For 2020 years Christendom has honoured that promise, through and through, amid endless wars, plagues, sieges, catastrophes in Europe and elsewhere and terrible tragedies such as World Wars 1 and 2, persecutions, and even evil, demonic dictatorships such as the Soviet Union and China.
Despite all that, Our Lord Jesus Christ emerges, always radiant, always loving, always REAL and PRESENT, a magnet of the Christian Faith, the ultimate catalyst of the New and Eternal Covenant, declared at every Holy Mass during the Canon, at the Elevation.
COVID-19 is no different than any other calamity the miserable History of Humanity has landed on our doorstep. And as before in 2020 years of Christian History, Our Lord Jesus Christ shall rise again, because we shall raise HIM again. We shall raise him in churches, and if we are forbidden to do so, we shall raise HIM in the streets, in processions, in Open Air Masses, in the open and in hiding if it needs be. And we shall raise HIM again, in public places and in private homes, in gilded altars and on kitchen tables if it comes to that!
And why?!… Because He promised and so far has never failed us, to fulfil His Mission NEVER TO LEAVE US ALONE, even though He ascended to the Heavens.
So the message for you, and ME, and all others in ALL CHURCHES is simple: Get AWAY from behind the comfort of a screen and a keyboard, put a washed and nicely ironed cassock on, get inside a cotta, grab a stole and get out, celebrate Mass as before.

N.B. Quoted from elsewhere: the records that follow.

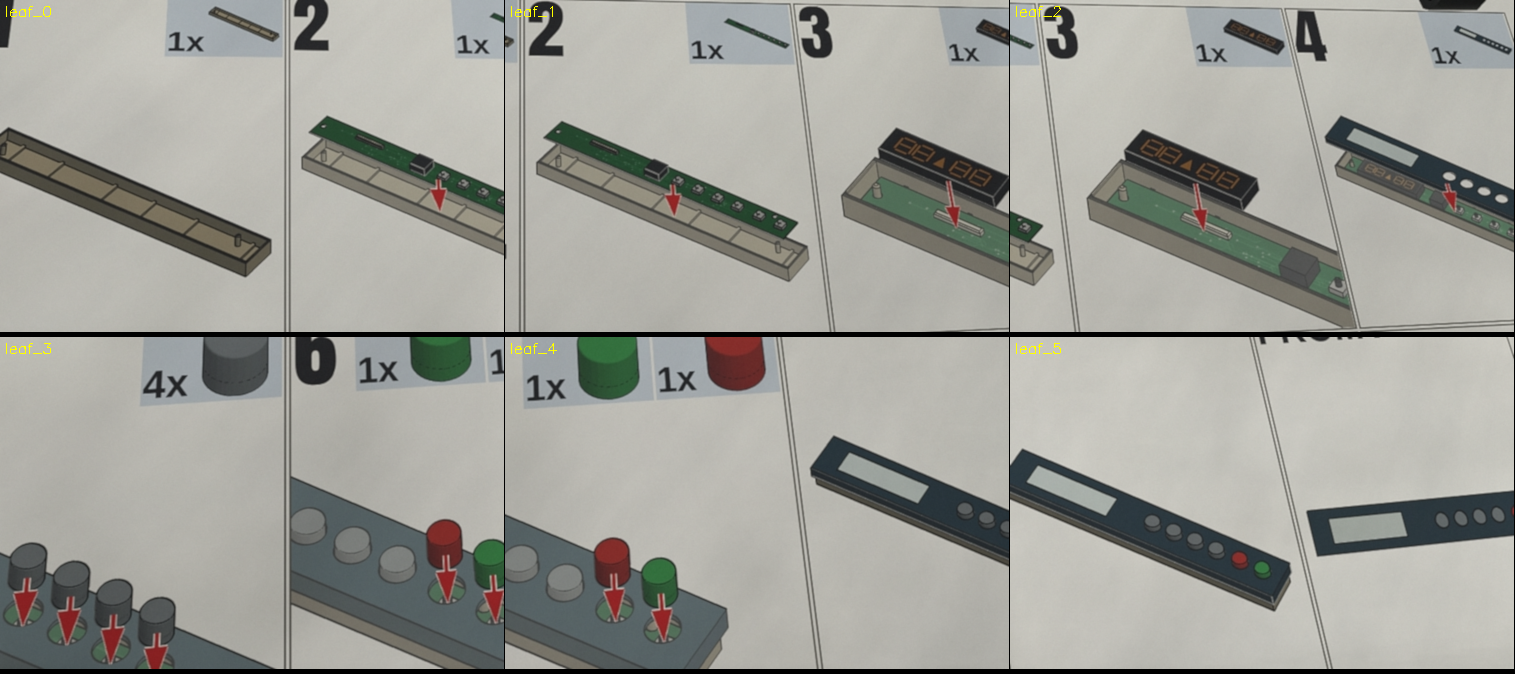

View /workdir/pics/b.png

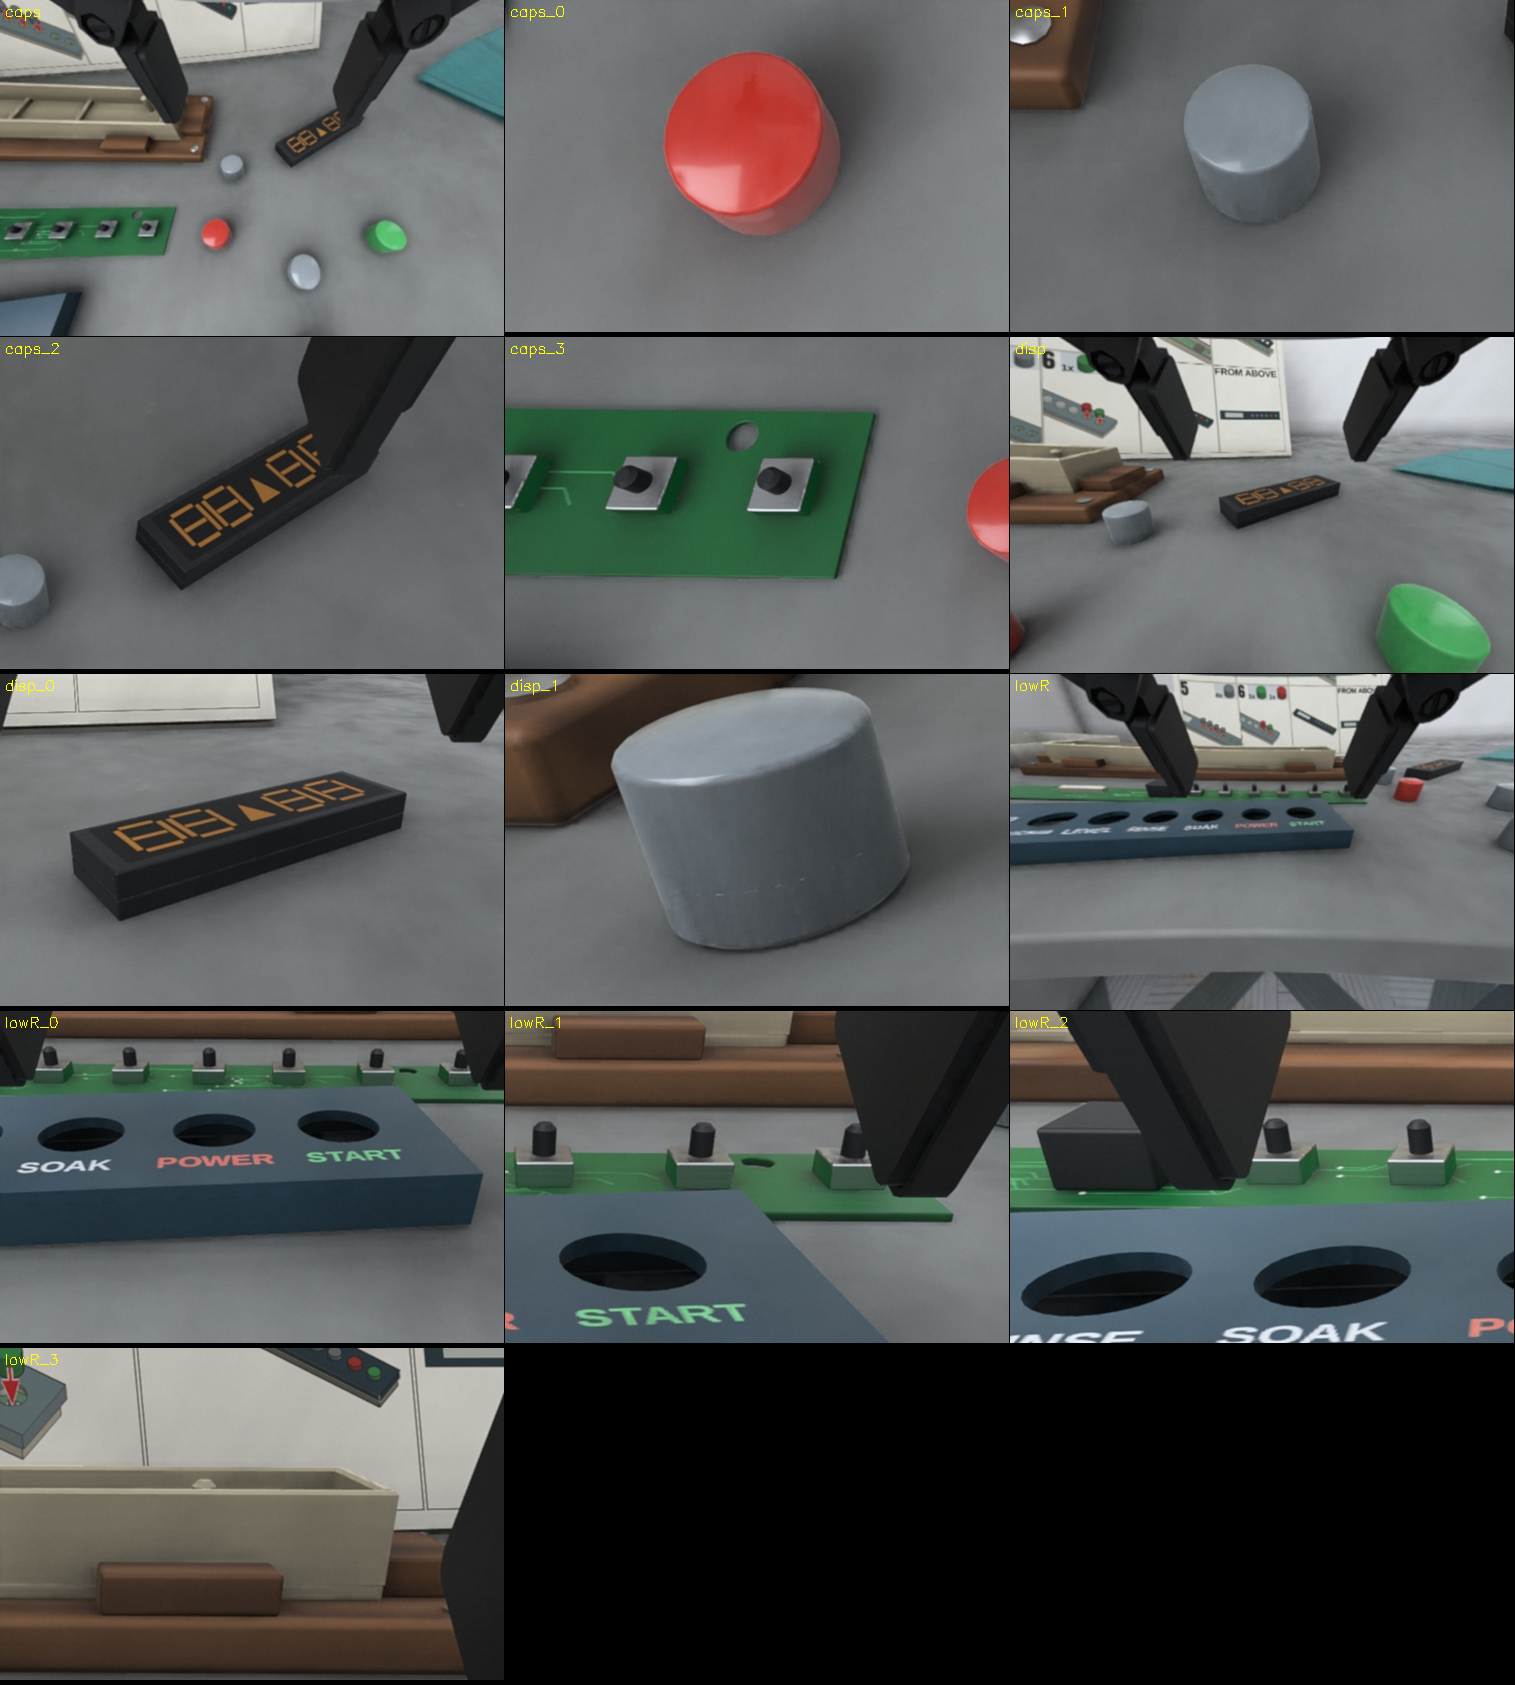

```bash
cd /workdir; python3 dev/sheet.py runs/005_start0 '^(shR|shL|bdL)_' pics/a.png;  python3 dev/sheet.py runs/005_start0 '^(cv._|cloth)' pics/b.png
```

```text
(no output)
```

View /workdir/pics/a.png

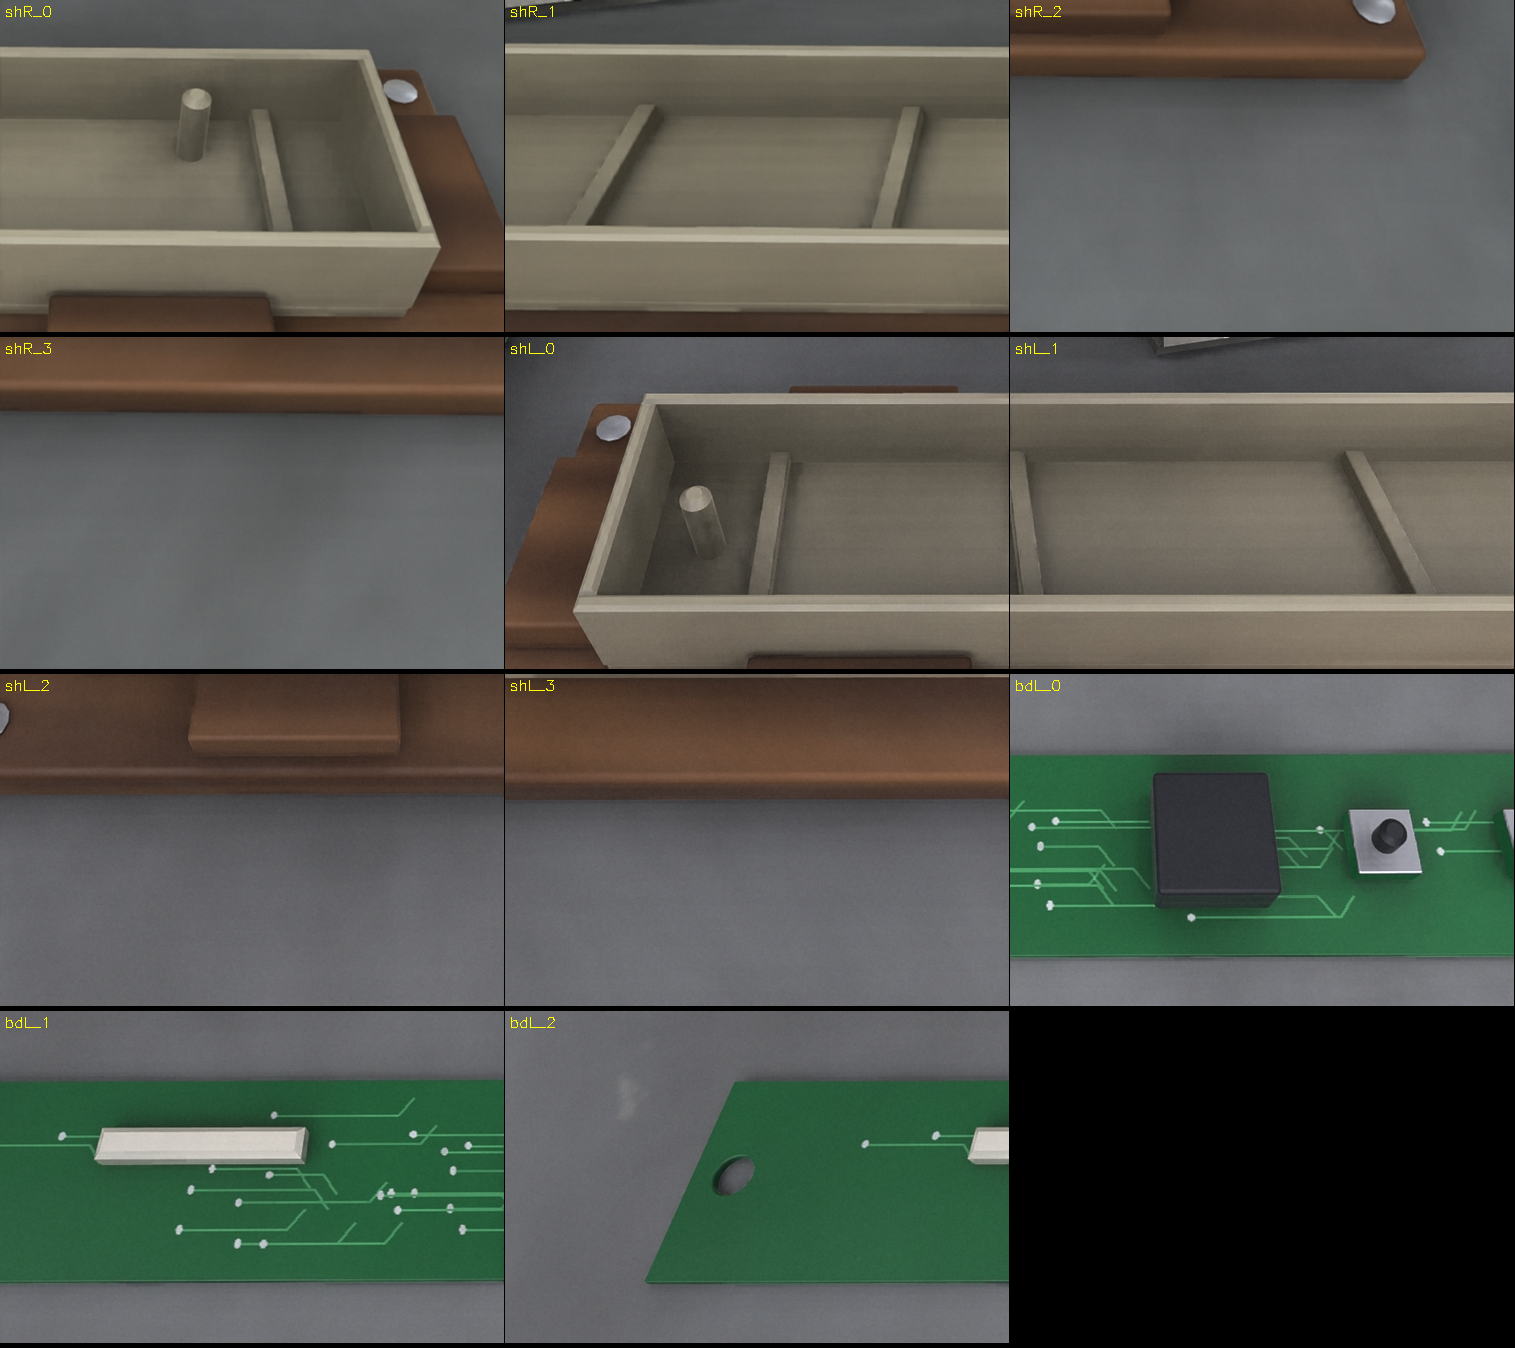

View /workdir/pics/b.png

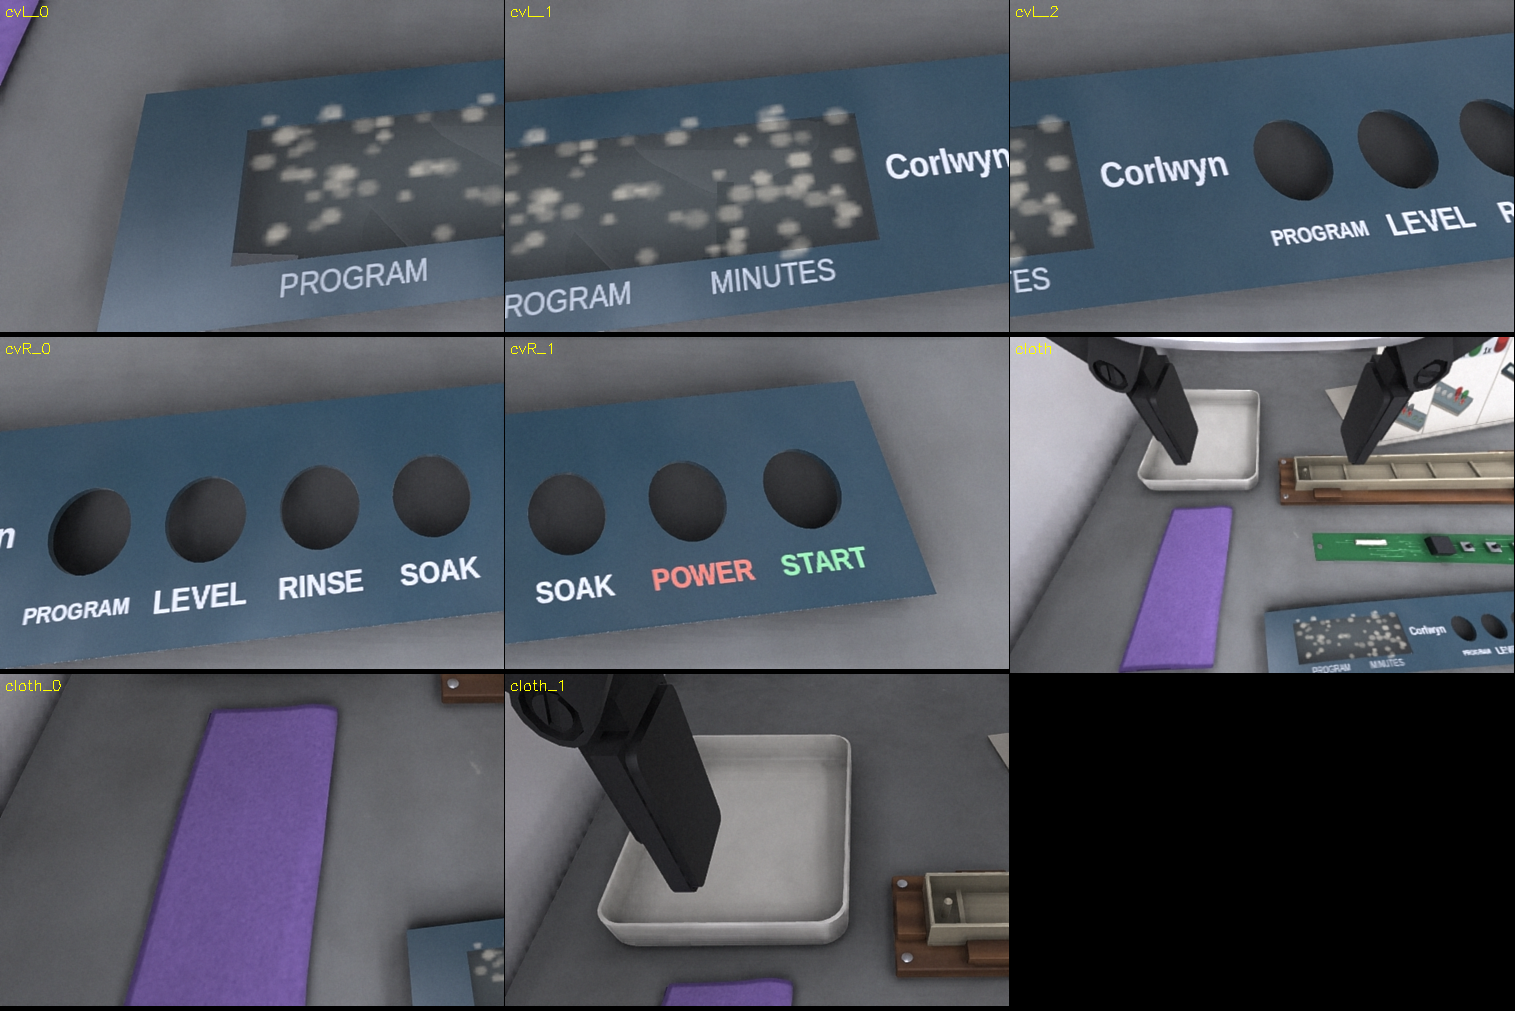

Ring the bells until they drop off the silent towers.
Get organised, invite local brass bands, CELEBRATE the Victory of Resurrection as it should be celebrated. Take the Holy Eucharist in procession from local churches to the Cathedral, stop all the traffic, make a splash, make noise. MAKE A FUSS!
Dying on the Cross for all of us is worth all of that and more, I believe.
Have FAITH! And for goodness sake, blog less, especially when you are bored, it results in train crash articles like this one. Do something else for the Love of God.
Regards.
The Faithful will come, because Love is more powerful than blogs, empty notions, cheap pseudo-debates and all that nonsense.